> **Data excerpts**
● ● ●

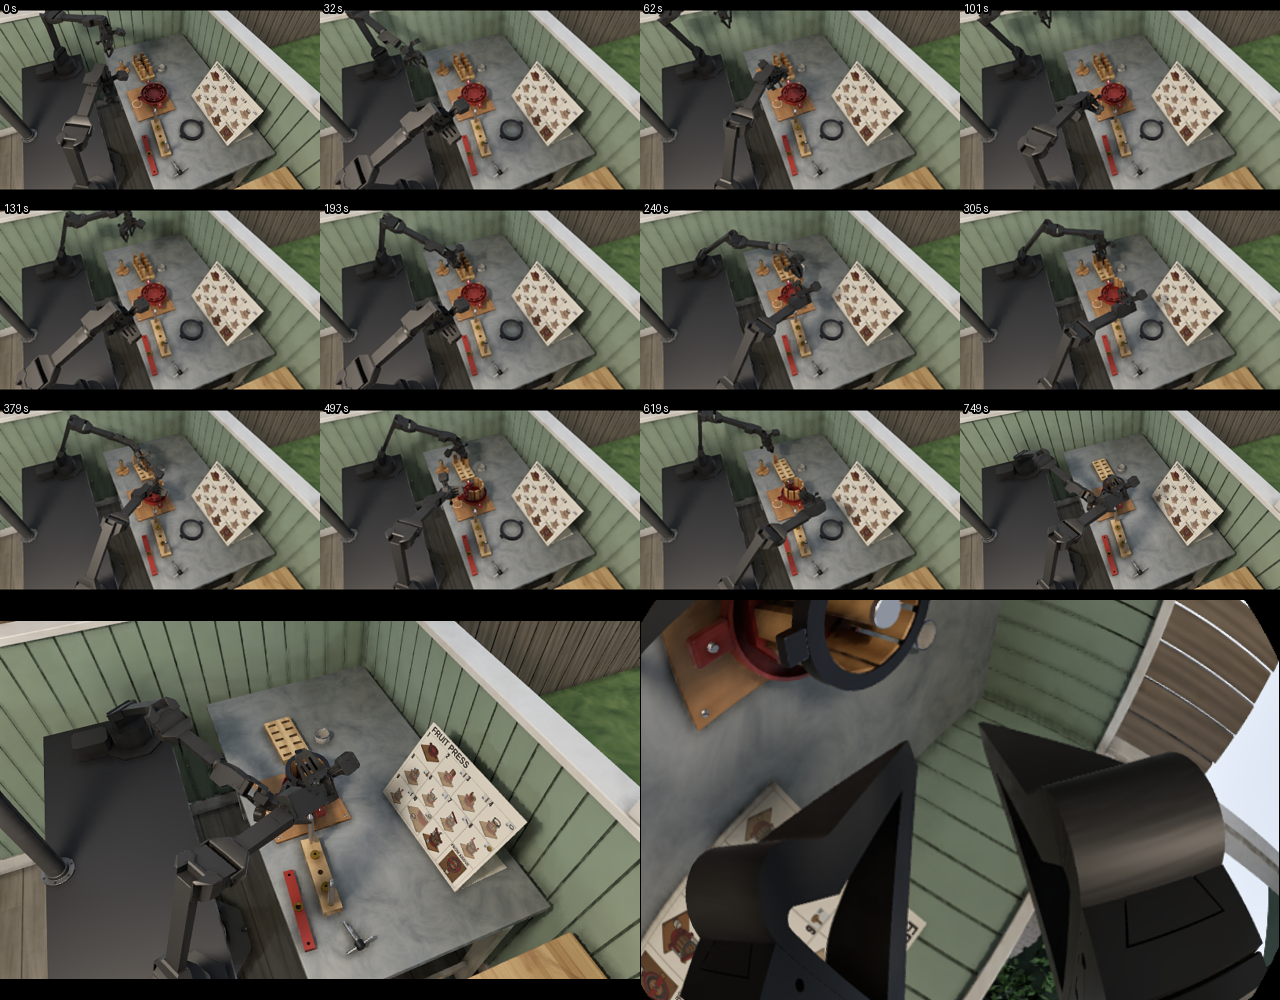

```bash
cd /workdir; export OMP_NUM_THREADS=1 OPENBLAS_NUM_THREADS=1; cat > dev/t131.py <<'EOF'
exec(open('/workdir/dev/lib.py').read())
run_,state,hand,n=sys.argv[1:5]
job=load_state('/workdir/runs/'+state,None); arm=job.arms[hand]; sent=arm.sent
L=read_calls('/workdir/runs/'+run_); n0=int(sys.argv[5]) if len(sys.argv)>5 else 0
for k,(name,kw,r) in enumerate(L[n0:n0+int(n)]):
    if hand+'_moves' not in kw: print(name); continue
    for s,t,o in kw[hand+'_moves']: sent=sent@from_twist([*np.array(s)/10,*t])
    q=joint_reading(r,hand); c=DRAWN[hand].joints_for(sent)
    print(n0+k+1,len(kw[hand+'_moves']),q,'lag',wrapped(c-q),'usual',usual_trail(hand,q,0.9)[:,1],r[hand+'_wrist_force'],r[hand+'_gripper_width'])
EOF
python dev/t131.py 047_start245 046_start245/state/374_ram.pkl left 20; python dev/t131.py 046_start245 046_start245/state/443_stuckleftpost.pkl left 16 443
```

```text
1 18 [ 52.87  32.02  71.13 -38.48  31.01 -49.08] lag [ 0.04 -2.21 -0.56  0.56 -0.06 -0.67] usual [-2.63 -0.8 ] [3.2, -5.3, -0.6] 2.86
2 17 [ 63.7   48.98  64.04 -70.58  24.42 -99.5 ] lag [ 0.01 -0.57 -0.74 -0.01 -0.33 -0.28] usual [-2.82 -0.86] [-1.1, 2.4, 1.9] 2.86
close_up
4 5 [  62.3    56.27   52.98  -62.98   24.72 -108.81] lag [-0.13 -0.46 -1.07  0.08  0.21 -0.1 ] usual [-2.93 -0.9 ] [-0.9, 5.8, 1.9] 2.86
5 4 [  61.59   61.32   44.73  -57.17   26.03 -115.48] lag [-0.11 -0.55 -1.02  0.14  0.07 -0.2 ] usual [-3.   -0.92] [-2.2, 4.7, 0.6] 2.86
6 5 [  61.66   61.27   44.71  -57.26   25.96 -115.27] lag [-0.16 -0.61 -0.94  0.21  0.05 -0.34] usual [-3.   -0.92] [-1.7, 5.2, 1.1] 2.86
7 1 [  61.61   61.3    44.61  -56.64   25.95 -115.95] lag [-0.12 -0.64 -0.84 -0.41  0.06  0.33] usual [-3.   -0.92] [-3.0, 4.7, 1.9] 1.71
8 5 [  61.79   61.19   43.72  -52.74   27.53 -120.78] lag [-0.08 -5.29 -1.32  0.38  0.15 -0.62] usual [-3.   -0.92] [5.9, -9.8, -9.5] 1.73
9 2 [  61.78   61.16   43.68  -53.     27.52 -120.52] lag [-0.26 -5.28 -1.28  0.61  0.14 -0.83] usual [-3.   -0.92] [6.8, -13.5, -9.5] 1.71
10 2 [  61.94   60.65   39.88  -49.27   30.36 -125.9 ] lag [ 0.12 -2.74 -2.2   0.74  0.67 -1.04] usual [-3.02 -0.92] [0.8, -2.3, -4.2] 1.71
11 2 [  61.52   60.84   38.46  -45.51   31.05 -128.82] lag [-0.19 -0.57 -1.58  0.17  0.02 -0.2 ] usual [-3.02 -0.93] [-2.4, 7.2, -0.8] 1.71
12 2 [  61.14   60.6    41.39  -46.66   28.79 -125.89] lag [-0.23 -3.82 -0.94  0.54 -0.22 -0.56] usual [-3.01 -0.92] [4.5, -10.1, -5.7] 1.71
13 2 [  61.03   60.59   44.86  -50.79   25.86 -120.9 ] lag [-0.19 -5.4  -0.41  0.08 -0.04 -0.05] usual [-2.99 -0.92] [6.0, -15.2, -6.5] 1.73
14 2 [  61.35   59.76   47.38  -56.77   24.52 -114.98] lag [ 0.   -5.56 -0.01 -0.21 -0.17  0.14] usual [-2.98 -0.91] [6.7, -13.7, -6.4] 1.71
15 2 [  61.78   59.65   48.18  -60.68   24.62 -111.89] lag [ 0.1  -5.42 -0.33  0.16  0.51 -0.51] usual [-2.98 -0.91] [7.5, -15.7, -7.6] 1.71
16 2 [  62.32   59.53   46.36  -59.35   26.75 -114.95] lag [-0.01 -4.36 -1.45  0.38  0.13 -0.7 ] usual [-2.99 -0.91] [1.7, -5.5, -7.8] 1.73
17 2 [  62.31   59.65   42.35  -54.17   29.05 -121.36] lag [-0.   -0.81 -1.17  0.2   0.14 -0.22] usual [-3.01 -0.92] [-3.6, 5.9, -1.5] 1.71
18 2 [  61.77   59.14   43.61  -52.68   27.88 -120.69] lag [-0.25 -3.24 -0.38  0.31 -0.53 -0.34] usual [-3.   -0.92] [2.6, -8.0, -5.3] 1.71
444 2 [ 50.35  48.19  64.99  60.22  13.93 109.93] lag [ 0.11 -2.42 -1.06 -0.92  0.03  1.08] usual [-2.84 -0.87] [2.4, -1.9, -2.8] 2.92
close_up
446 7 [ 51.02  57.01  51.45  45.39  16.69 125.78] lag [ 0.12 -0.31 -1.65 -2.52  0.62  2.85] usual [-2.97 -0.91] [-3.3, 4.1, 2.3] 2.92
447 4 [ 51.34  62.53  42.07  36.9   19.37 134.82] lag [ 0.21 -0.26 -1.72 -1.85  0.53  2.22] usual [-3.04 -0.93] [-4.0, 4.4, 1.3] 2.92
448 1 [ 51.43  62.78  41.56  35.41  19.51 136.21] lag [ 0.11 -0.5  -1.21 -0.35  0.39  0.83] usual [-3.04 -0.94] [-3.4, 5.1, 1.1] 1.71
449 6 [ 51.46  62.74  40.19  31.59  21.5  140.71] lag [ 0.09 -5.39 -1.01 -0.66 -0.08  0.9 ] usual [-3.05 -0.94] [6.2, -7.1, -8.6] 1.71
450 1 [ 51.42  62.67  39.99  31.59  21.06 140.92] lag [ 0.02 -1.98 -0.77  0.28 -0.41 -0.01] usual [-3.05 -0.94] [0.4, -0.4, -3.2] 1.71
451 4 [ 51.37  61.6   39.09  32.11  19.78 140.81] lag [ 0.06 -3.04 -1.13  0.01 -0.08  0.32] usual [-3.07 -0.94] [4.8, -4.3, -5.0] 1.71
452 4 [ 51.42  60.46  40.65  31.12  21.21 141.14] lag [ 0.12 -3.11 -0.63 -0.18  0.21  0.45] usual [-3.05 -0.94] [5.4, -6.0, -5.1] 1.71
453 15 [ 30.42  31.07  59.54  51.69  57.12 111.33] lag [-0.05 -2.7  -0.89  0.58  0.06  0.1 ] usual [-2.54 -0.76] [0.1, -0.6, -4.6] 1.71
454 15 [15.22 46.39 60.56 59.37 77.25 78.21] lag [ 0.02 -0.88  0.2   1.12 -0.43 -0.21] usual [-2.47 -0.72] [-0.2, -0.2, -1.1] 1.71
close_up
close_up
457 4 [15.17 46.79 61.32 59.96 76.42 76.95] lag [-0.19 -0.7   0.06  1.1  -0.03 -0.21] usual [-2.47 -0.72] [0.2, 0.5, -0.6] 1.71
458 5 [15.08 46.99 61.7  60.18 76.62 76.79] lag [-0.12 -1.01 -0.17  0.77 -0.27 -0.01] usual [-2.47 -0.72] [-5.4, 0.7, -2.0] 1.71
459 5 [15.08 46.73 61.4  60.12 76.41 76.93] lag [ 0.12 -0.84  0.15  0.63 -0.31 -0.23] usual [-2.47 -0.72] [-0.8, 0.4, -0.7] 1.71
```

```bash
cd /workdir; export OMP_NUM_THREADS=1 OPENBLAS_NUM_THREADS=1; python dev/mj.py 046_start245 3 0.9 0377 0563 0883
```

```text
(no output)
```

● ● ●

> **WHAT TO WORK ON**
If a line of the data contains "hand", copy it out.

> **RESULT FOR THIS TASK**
run_,state,hand,n=sys.argv[1:5]
job=load_state('/workdir/runs/'+state,None); arm=job.arms[hand]; sent=arm.sent
    if hand+'_moves' not in kw: print(name); continue
    for s,t,o in kw[hand+'_moves']: sent=sent@from_twist([*np.array(s)/10,*t])
    q=joint_reading(r,hand); c=DRAWN[hand].joints_for(sent)
    print(n0+k+1,len(kw[hand+'_moves']),q,'lag',wrapped(c-q),'usual',usual_trail(hand,q,0.9)[:,1],r[hand+'_wrist_force'],r[hand+'_gripper_width'])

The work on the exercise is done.